The film spawned a 1976 sequel, Futureworld, starring Peter Fonda and Blythe Danner, in which reporters uncover a Delos conspiracy to replace world leaders with android duplicates. Brynner made a brief cameo. Crichton had no involvement. A short-lived TV series, Beyond Westworld, followed on CBS in 1980 — five episodes were produced, only two aired, and that was that. Crichton wasn’t involved in that one either.

The HBO Chapter — and How It Ended

The version most fans know today is the HBO series that debuted in 2016, created by Jonathan Nolan and Lisa Joy. It set a record as the most-watched first season of any original series in HBO’s history, with a star-studded cast that included Evan Rachel Wood, Thandiwe Newton, Jeffrey Wright, Ed Harris, Anthony Hopkins, James Marsden, and Luke Hemsworth. Over four seasons, the show expanded far beyond the original park — introducing Shōgunworld, Warworld, and eventually the futuristic real world — winning nine Emmy Awards from 54 nominations along the way.

But viewership dropped by over 80% between Season 1 and Season 4. When the fourth season wrapped in 2022, plans for a fifth and final season — one that would have concluded the overarching story — were scrapped. HBO canceled the show. And then, in a move that still stings for devoted fans, Warner Bros. quietly pulled the entire series from its streaming platform. You can buy it digitally or on physical media. That’s it.

Which makes the timing of this announcement feel complicated. Warner Bros. won’t let you stream the show it already made, but it’s ready to build the park again from scratch.

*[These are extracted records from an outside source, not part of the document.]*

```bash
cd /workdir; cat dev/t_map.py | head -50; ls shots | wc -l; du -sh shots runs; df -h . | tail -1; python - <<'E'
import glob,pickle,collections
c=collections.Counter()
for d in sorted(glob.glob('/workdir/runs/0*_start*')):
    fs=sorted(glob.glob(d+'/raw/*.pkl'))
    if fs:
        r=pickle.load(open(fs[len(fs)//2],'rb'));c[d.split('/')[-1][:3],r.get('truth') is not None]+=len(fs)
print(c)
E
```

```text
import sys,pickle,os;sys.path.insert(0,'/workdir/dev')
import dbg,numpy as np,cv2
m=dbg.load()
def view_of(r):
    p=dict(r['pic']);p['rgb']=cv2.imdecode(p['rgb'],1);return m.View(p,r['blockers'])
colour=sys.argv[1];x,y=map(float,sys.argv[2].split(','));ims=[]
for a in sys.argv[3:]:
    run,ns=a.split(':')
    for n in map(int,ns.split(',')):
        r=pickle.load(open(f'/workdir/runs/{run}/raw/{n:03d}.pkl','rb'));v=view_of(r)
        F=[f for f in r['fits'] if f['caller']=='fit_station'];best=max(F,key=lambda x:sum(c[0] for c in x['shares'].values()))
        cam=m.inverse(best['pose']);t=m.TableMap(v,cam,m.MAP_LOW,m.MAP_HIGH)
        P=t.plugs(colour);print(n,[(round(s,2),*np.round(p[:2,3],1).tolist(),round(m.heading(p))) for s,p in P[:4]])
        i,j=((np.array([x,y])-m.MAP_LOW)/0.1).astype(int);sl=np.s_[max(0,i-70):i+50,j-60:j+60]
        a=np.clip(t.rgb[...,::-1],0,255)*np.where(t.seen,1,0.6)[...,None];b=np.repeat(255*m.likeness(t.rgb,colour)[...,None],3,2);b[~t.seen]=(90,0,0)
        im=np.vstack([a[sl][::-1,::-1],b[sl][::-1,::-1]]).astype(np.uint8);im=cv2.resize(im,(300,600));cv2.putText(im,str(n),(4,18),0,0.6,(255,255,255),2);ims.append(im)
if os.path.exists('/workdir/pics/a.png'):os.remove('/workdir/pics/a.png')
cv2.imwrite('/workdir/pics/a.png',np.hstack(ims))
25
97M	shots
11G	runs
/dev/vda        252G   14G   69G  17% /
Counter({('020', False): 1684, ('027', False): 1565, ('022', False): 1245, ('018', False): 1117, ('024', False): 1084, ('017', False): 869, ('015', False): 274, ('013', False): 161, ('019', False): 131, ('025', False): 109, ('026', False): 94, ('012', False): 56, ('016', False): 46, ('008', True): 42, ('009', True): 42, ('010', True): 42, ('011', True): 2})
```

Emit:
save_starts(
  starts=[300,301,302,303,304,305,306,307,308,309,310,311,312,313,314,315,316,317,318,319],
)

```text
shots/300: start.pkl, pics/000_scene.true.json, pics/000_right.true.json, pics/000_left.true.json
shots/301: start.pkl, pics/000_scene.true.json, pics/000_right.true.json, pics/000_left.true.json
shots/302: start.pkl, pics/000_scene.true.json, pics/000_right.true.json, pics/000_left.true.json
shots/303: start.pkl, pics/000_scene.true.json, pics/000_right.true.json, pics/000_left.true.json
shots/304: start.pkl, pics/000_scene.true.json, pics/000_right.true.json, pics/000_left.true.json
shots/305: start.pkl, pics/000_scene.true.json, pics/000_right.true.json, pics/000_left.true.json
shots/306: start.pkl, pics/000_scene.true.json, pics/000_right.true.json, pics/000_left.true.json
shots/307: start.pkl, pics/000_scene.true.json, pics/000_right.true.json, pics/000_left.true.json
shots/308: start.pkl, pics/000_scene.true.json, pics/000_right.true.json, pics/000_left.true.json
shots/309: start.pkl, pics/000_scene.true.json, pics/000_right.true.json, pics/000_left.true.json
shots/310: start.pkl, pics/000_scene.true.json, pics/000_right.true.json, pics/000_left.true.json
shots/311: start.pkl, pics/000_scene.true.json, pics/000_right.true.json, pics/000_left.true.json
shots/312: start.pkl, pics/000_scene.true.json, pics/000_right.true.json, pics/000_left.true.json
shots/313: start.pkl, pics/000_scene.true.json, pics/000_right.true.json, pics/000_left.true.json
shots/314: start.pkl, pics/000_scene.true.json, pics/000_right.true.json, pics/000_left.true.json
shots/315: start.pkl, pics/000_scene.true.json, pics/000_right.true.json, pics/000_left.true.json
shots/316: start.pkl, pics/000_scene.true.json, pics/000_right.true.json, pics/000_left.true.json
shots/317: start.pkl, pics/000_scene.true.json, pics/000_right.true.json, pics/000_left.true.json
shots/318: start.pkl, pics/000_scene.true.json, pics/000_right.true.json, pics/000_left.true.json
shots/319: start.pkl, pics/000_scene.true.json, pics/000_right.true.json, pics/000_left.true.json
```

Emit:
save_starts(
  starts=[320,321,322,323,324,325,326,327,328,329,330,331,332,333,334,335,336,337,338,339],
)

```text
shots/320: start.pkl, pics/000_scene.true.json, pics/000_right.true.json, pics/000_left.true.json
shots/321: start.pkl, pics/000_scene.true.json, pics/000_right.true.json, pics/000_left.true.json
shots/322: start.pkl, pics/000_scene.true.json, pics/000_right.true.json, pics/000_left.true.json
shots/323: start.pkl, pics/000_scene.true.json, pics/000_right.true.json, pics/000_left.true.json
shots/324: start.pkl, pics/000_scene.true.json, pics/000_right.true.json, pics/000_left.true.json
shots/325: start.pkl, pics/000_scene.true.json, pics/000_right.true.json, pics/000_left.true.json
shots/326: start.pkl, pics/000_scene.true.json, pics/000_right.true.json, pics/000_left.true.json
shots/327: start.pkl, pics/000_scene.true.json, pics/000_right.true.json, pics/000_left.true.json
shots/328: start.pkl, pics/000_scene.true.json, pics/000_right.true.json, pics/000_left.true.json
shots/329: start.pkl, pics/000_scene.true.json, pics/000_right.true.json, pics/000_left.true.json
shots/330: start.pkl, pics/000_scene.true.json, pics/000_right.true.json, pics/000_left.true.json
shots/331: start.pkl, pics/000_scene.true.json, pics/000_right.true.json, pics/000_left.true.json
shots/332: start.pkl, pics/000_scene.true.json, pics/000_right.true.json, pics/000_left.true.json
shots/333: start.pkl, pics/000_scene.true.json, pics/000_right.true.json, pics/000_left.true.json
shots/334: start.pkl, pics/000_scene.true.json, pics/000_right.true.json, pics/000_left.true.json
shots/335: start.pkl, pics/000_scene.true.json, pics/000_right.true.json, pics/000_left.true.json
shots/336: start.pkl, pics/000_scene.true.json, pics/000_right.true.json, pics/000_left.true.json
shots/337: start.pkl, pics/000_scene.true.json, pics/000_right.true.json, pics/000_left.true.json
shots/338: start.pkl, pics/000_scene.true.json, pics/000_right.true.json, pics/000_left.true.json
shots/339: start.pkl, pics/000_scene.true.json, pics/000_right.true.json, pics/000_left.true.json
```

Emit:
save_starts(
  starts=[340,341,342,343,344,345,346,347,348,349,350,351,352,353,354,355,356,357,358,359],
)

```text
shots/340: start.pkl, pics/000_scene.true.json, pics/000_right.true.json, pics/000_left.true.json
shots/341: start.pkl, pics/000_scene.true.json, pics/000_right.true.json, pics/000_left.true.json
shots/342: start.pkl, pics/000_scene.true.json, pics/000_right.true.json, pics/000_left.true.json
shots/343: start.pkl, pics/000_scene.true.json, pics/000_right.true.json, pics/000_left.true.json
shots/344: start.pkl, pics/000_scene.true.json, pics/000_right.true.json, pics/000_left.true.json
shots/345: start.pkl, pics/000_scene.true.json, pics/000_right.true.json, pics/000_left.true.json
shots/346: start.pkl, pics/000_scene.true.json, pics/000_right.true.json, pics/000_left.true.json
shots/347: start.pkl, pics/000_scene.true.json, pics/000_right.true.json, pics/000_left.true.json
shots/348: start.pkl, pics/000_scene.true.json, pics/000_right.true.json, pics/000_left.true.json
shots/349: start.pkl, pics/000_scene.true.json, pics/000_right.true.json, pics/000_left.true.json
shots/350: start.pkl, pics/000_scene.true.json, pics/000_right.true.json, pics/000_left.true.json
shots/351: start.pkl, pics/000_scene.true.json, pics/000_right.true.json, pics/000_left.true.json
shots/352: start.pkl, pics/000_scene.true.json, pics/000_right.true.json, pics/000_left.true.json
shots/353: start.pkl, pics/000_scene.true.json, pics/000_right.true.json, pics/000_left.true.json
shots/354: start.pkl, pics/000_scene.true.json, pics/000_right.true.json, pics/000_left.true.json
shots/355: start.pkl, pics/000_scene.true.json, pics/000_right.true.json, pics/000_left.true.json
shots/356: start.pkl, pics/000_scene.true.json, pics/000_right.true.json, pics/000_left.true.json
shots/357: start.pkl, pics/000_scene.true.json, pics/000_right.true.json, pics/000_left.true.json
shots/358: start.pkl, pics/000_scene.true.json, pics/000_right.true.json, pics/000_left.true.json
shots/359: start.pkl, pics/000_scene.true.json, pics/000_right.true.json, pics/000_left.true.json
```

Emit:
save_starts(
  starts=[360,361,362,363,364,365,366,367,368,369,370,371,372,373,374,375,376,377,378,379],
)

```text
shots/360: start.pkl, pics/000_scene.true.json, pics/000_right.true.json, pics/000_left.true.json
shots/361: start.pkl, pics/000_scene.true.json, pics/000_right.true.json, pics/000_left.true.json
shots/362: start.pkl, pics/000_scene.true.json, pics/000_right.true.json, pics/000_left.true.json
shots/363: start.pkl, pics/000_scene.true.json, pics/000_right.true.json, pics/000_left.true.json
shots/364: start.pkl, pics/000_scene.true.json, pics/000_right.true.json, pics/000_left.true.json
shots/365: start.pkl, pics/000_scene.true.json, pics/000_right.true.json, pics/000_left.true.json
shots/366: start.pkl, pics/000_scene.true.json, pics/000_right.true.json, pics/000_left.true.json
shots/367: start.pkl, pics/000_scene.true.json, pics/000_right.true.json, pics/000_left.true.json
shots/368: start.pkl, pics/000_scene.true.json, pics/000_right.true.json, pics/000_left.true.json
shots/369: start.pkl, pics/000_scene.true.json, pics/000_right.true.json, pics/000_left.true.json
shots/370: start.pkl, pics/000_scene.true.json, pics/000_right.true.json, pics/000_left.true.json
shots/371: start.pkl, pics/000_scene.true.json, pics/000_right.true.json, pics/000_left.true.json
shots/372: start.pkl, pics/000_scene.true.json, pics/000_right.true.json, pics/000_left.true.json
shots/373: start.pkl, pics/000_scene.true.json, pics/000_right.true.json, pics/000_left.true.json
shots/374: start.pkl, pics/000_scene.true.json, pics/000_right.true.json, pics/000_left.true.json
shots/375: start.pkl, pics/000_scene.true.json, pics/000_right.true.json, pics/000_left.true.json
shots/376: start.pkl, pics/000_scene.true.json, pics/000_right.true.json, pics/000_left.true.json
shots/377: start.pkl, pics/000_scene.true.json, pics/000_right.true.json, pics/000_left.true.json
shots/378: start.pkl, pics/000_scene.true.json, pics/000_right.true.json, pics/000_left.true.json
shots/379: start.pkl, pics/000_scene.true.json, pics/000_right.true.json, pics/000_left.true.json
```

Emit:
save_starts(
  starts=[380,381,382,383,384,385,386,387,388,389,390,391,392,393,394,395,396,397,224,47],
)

What to Expect From the Reboot

There’s no confirmation yet on whether the new film will connect to the HBO series or ignore it entirely. The expectation, based on everything reported so far, is that this will be a fresh start — a new take on Crichton’s original premise rather than any kind of continuation or closure for what Nolan and Joy left unfinished.

There’s also a bigger business context to keep in mind: Warner Bros. is currently in the process of being sold to Paramount Skydance, which could shake up the studio’s entire development slate before this project gets much further along.

No release date has been set. But with Koepp at the keyboard and one of the most conceptually durable sci-fi premises in Hollywood history as his source material, the park has real potential — assuming, this time, they let the story actually finish.